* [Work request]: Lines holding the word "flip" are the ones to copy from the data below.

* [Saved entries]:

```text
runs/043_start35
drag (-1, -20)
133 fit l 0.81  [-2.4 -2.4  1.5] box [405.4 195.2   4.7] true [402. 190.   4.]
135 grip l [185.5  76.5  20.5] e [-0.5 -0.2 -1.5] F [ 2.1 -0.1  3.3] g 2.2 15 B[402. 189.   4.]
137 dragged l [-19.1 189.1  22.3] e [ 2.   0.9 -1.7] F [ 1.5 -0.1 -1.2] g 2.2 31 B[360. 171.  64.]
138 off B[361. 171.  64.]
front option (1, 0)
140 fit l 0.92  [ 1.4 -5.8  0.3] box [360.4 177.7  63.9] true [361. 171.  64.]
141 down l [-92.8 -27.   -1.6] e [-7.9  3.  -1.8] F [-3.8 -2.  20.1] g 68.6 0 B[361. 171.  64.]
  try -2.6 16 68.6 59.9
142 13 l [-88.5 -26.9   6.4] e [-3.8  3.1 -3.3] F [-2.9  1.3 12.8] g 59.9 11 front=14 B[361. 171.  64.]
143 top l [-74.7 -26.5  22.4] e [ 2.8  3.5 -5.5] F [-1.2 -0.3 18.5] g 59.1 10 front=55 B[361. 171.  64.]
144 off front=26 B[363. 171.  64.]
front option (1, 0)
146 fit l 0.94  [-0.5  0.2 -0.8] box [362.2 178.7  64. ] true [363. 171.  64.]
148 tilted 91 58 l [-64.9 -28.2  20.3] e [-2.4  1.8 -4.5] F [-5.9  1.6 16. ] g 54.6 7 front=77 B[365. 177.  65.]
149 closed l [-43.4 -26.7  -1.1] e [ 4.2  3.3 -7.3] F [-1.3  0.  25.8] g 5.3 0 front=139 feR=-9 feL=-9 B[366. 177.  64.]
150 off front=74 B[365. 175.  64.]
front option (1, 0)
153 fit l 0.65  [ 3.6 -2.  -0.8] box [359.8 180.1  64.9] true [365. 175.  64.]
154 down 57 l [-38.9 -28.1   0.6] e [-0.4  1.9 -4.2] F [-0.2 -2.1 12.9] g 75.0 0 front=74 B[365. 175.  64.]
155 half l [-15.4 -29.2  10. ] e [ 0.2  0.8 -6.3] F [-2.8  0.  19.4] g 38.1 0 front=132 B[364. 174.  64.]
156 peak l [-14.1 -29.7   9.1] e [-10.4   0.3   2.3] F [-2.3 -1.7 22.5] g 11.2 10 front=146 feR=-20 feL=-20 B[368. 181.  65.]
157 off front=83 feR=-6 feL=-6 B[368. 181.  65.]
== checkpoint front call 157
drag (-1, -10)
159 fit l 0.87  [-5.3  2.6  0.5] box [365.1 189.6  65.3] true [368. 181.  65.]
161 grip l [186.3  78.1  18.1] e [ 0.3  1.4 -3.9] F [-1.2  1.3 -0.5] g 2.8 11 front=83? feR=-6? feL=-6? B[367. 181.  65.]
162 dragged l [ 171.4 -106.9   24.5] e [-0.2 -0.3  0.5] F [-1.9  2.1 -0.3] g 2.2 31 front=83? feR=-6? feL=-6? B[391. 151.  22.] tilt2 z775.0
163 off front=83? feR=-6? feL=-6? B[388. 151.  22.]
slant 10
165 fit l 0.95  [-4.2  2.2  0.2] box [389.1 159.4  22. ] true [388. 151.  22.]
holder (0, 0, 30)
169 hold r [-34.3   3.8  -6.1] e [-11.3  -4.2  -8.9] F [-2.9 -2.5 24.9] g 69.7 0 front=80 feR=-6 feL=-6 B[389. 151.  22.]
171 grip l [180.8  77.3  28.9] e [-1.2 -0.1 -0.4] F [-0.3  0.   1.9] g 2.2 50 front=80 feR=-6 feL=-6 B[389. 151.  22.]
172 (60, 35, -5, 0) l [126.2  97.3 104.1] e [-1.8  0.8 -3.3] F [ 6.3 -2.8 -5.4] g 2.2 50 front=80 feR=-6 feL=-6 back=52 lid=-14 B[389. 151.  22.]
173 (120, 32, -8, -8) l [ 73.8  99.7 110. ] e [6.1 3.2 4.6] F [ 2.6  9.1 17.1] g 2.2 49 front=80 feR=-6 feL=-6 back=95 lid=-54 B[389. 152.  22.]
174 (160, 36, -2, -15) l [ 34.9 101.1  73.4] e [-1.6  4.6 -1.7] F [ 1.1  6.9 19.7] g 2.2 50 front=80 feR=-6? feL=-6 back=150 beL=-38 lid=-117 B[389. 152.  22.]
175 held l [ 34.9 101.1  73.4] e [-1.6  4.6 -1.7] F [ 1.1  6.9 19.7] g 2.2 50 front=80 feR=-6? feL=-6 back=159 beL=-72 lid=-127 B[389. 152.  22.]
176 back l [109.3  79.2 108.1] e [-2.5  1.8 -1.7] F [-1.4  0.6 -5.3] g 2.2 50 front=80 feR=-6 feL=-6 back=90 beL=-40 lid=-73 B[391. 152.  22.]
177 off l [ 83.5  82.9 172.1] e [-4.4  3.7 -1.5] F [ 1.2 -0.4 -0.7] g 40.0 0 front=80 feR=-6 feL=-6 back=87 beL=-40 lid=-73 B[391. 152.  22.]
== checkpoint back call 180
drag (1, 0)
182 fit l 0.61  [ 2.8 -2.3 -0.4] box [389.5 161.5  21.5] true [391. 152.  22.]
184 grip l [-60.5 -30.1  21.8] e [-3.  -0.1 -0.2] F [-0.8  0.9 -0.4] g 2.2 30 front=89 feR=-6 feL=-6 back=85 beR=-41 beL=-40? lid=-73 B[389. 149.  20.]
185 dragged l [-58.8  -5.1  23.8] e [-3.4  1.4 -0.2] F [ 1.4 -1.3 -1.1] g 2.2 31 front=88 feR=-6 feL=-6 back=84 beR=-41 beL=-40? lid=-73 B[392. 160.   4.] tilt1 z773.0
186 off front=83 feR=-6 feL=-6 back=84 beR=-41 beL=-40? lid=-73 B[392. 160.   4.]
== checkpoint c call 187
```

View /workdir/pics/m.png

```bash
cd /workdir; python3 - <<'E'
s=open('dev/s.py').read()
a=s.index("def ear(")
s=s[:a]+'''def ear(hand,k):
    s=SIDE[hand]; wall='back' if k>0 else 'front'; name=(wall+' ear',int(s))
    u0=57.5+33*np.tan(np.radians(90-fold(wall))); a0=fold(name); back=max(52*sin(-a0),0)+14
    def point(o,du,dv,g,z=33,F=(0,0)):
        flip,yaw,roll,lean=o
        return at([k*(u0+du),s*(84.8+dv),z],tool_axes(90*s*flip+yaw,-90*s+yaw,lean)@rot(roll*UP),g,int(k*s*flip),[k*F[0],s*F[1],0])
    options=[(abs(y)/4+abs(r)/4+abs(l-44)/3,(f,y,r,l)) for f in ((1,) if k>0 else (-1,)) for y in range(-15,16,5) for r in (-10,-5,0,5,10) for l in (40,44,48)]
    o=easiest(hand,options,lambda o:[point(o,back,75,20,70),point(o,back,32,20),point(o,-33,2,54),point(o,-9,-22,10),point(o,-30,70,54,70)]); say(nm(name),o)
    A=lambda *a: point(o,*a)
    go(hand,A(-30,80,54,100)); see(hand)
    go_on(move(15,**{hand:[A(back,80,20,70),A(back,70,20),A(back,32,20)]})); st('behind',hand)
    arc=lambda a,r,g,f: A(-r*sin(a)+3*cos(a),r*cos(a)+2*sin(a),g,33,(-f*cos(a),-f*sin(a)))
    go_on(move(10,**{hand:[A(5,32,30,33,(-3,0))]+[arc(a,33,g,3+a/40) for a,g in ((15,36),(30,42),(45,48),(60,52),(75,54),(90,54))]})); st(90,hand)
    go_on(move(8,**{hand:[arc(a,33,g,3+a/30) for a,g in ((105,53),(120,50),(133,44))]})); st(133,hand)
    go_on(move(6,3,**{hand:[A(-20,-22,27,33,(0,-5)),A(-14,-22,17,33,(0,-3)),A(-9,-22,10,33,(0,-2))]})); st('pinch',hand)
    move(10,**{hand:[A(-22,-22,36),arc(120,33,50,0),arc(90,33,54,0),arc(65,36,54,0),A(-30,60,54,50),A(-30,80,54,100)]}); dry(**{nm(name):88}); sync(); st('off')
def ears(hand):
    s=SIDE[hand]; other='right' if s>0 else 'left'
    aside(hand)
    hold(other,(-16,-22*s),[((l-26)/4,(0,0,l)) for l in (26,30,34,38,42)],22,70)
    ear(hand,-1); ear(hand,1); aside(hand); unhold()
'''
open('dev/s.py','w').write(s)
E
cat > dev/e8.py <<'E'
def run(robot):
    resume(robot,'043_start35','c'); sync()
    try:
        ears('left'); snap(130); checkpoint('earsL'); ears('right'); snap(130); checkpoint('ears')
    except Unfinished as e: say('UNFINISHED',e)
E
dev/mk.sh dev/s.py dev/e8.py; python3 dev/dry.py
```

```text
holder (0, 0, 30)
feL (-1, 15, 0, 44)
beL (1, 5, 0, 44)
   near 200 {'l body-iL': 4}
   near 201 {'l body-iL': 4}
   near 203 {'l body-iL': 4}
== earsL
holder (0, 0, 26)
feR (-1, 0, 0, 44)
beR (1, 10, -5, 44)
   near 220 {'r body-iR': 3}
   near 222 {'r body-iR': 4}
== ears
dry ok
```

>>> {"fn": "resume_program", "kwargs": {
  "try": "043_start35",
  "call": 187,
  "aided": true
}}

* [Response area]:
        flip,yaw,roll,lean=o
        return at([k*(u0+du),s*(84.8+dv),z],tool_axes(90*s*flip+yaw,-90*s+yaw,lean)@rot(roll*UP),g,int(k*s*flip),[k*F[0],s*F[1],0])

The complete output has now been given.